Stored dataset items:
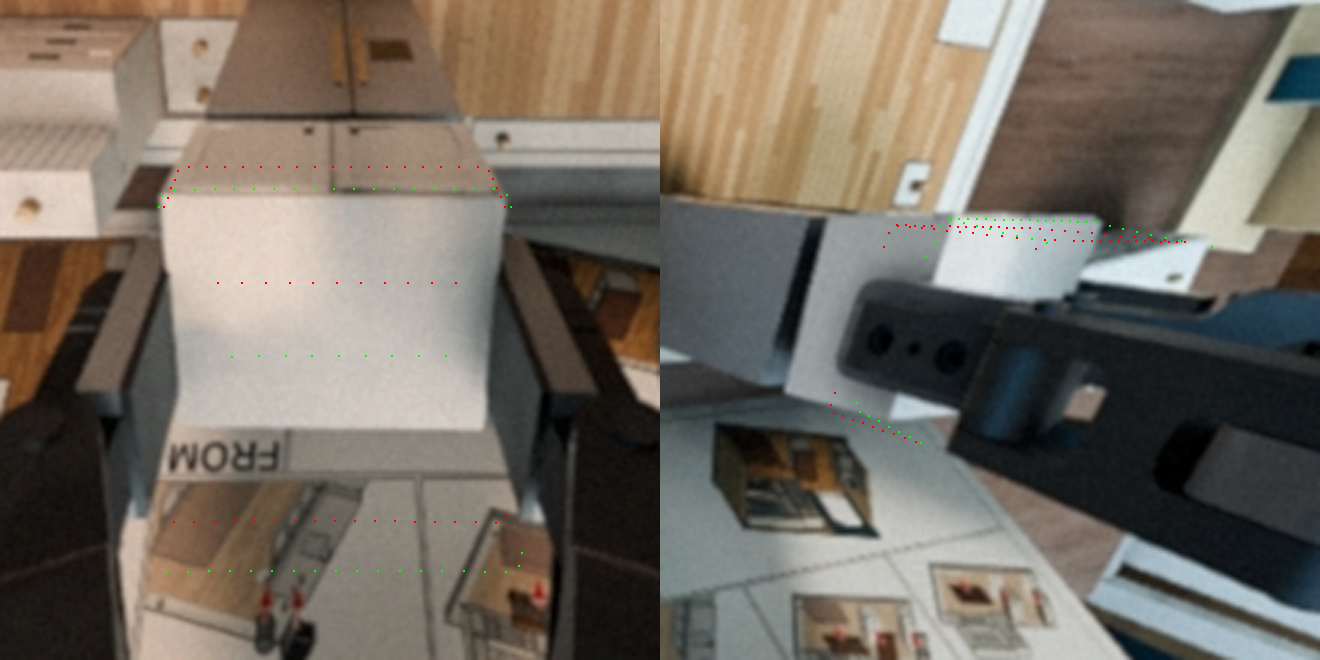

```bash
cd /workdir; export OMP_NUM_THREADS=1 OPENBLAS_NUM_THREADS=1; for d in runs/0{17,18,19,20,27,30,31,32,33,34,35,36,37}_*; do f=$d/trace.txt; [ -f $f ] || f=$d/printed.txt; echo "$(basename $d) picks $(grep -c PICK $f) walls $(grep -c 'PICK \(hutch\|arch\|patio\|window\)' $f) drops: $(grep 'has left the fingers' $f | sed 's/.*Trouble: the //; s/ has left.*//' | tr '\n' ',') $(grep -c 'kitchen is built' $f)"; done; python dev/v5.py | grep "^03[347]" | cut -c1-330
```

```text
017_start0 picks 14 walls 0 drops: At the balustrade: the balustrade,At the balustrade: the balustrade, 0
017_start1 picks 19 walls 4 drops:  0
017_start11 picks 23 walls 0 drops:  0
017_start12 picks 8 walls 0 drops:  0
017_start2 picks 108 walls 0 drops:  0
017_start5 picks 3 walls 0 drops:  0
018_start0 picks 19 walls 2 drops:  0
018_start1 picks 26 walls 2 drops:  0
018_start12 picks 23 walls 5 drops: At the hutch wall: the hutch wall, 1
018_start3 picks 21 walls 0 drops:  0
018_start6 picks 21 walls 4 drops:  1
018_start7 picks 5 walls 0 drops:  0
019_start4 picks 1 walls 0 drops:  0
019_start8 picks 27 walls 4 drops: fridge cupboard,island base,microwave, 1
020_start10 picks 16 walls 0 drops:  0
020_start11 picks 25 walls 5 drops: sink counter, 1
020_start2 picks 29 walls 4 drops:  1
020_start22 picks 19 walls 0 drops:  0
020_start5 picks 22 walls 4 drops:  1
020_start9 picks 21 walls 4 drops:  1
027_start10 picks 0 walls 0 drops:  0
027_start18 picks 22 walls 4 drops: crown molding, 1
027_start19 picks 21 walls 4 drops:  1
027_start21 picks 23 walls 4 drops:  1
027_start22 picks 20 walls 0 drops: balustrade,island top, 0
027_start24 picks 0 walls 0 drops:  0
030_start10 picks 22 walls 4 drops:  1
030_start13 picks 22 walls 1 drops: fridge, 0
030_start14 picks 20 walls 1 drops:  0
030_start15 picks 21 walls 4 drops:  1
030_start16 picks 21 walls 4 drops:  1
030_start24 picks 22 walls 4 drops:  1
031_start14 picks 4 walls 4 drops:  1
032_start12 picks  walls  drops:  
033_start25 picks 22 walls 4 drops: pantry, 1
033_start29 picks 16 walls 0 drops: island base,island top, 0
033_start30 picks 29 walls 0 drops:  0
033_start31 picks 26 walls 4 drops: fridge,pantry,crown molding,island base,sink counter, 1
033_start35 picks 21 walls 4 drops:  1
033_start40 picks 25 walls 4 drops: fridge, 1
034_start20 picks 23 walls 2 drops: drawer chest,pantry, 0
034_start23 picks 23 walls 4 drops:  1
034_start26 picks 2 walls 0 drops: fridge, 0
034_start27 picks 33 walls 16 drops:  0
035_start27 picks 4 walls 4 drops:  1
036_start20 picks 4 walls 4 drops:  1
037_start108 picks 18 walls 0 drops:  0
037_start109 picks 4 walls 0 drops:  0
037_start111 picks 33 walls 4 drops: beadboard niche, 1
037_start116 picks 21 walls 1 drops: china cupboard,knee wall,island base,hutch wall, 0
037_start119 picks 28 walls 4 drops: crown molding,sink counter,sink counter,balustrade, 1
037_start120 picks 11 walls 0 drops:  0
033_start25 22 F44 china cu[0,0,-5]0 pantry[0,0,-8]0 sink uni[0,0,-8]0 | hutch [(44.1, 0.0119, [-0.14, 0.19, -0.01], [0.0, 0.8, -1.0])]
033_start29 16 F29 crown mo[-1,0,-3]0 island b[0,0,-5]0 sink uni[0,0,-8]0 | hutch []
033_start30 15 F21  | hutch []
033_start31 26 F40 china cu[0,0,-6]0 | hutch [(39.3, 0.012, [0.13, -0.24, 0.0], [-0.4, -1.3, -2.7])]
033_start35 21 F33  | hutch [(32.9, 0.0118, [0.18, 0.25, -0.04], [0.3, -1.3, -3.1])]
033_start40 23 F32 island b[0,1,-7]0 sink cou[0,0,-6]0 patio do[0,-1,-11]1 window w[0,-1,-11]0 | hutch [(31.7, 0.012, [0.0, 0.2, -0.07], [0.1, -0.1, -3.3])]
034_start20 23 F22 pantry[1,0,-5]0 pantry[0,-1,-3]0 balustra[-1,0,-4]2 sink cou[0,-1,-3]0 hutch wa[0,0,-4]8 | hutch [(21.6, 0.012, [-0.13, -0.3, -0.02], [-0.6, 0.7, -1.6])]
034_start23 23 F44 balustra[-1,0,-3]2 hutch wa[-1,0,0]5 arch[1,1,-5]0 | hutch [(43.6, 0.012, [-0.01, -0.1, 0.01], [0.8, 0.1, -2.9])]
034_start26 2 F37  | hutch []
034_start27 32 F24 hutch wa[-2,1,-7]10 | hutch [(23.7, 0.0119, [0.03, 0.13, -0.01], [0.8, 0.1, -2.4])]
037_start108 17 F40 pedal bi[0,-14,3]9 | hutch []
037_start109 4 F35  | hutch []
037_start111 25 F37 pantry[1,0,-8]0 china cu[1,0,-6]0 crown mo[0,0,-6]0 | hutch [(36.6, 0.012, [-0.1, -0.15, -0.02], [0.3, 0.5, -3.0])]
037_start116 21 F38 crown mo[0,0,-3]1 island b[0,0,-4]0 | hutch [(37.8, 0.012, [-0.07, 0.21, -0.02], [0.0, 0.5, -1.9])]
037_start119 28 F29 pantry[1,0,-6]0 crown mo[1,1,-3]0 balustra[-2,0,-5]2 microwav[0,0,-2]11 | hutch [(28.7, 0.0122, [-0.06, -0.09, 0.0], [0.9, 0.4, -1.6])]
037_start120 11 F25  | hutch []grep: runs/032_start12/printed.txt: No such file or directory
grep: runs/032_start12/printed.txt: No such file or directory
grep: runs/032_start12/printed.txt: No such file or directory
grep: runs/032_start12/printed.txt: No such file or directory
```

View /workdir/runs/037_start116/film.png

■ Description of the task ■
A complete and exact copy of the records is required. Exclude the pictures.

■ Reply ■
```bash
cd /workdir; export OMP_NUM_THREADS=1 OPENBLAS_NUM_THREADS=1; for d in runs/0{17,18,19,20,27,30,31,32,33,34,35,36,37}_*; do f=$d/trace.txt; [ -f $f ] || f=$d/printed.txt; echo "$(basename $d) picks $(grep -c PICK $f) walls $(grep -c 'PICK \(hutch\|arch\|patio\|window\)' $f) drops: $(grep 'has left the fingers' $f | sed 's/.*Trouble: the //; s/ has left.*//' | tr '\n' ',') $(grep -c 'kitchen is built' $f)"; done; python dev/v5.py | grep "^03[347]" | cut -c1-330
```

```text
017_start0 picks 14 walls 0 drops: At the balustrade: the balustrade,At the balustrade: the balustrade, 0
017_start1 picks 19 walls 4 drops:  0
017_start11 picks 23 walls 0 drops:  0
017_start12 picks 8 walls 0 drops:  0
017_start2 picks 108 walls 0 drops:  0
017_start5 picks 3 walls 0 drops:  0
018_start0 picks 19 walls 2 drops:  0
018_start1 picks 26 walls 2 drops:  0
018_start12 picks 23 walls 5 drops: At the hutch wall: the hutch wall, 1
018_start3 picks 21 walls 0 drops:  0
018_start6 picks 21 walls 4 drops:  1
018_start7 picks 5 walls 0 drops:  0
019_start4 picks 1 walls 0 drops:  0
019_start8 picks 27 walls 4 drops: fridge cupboard,island base,microwave, 1
020_start10 picks 16 walls 0 drops:  0
020_start11 picks 25 walls 5 drops: sink counter, 1
020_start2 picks 29 walls 4 drops:  1
020_start22 picks 19 walls 0 drops:  0
020_start5 picks 22 walls 4 drops:  1
020_start9 picks 21 walls 4 drops:  1
027_start10 picks 0 walls 0 drops:  0
027_start18 picks 22 walls 4 drops: crown molding, 1
027_start19 picks 21 walls 4 drops:  1
027_start21 picks 23 walls 4 drops:  1
027_start22 picks 20 walls 0 drops: balustrade,island top, 0
027_start24 picks 0 walls 0 drops:  0
030_start10 picks 22 walls 4 drops:  1
030_start13 picks 22 walls 1 drops: fridge, 0
030_start14 picks 20 walls 1 drops:  0
030_start15 picks 21 walls 4 drops:  1
030_start16 picks 21 walls 4 drops:  1
030_start24 picks 22 walls 4 drops:  1
031_start14 picks 4 walls 4 drops:  1
032_start12 picks  walls  drops:  
033_start25 picks 22 walls 4 drops: pantry, 1
033_start29 picks 16 walls 0 drops: island base,island top, 0
033_start30 picks 29 walls 0 drops:  0
033_start31 picks 26 walls 4 drops: fridge,pantry,crown molding,island base,sink counter, 1
033_start35 picks 21 walls 4 drops:  1
033_start40 picks 25 walls 4 drops: fridge, 1
034_start20 picks 23 walls 2 drops: drawer chest,pantry, 0
034_start23 picks 23 walls 4 drops:  1
034_start26 picks 2 walls 0 drops: fridge, 0
034_start27 picks 33 walls 16 drops:  0
035_start27 picks 4 walls 4 drops:  1
036_start20 picks 4 walls 4 drops:  1
037_start108 picks 18 walls 0 drops:  0
037_start109 picks 4 walls 0 drops:  0
037_start111 picks 33 walls 4 drops: beadboard niche, 1
037_start116 picks 21 walls 1 drops: china cupboard,knee wall,island base,hutch wall, 0
037_start119 picks 28 walls 4 drops: crown molding,sink counter,sink counter,balustrade, 1
037_start120 picks 11 walls 0 drops:  0
033_start25 22 F44 china cu[0,0,-5]0 pantry[0,0,-8]0 sink uni[0,0,-8]0 | hutch [(44.1, 0.0119, [-0.14, 0.19, -0.01], [0.0, 0.8, -1.0])]
033_start29 16 F29 crown mo[-1,0,-3]0 island b[0,0,-5]0 sink uni[0,0,-8]0 | hutch []
033_start30 15 F21  | hutch []
033_start31 26 F40 china cu[0,0,-6]0 | hutch [(39.3, 0.012, [0.13, -0.24, 0.0], [-0.4, -1.3, -2.7])]
033_start35 21 F33  | hutch [(32.9, 0.0118, [0.18, 0.25, -0.04], [0.3, -1.3, -3.1])]
033_start40 23 F32 island b[0,1,-7]0 sink cou[0,0,-6]0 patio do[0,-1,-11]1 window w[0,-1,-11]0 | hutch [(31.7, 0.012, [0.0, 0.2, -0.07], [0.1, -0.1, -3.3])]
034_start20 23 F22 pantry[1,0,-5]0 pantry[0,-1,-3]0 balustra[-1,0,-4]2 sink cou[0,-1,-3]0 hutch wa[0,0,-4]8 | hutch [(21.6, 0.012, [-0.13, -0.3, -0.02], [-0.6, 0.7, -1.6])]
034_start23 23 F44 balustra[-1,0,-3]2 hutch wa[-1,0,0]5 arch[1,1,-5]0 | hutch [(43.6, 0.012, [-0.01, -0.1, 0.01], [0.8, 0.1, -2.9])]
034_start26 2 F37  | hutch []
034_start27 32 F24 hutch wa[-2,1,-7]10 | hutch [(23.7, 0.0119, [0.03, 0.13, -0.01], [0.8, 0.1, -2.4])]
037_start108 17 F40 pedal bi[0,-14,3]9 | hutch []
037_start109 4 F35  | hutch []
037_start111 25 F37 pantry[1,0,-8]0 china cu[1,0,-6]0 crown mo[0,0,-6]0 | hutch [(36.6, 0.012, [-0.1, -0.15, -0.02], [0.3, 0.5, -3.0])]
037_start116 21 F38 crown mo[0,0,-3]1 island b[0,0,-4]0 | hutch [(37.8, 0.012, [-0.07, 0.21, -0.02], [0.0, 0.5, -1.9])]
037_start119 28 F29 pantry[1,0,-6]0 crown mo[1,1,-3]0 balustra[-2,0,-5]2 microwav[0,0,-2]11 | hutch [(28.7, 0.0122, [-0.06, -0.09, 0.0], [0.9, 0.4, -1.6])]
037_start120 11 F25  | hutch []grep: runs/032_start12/printed.txt: No such file or directory
grep: runs/032_start12/printed.txt: No such file or directory
grep: runs/032_start12/printed.txt: No such file or directory
grep: runs/032_start12/printed.txt: No such file or directory
```

View /workdir/runs/037_start116/film.png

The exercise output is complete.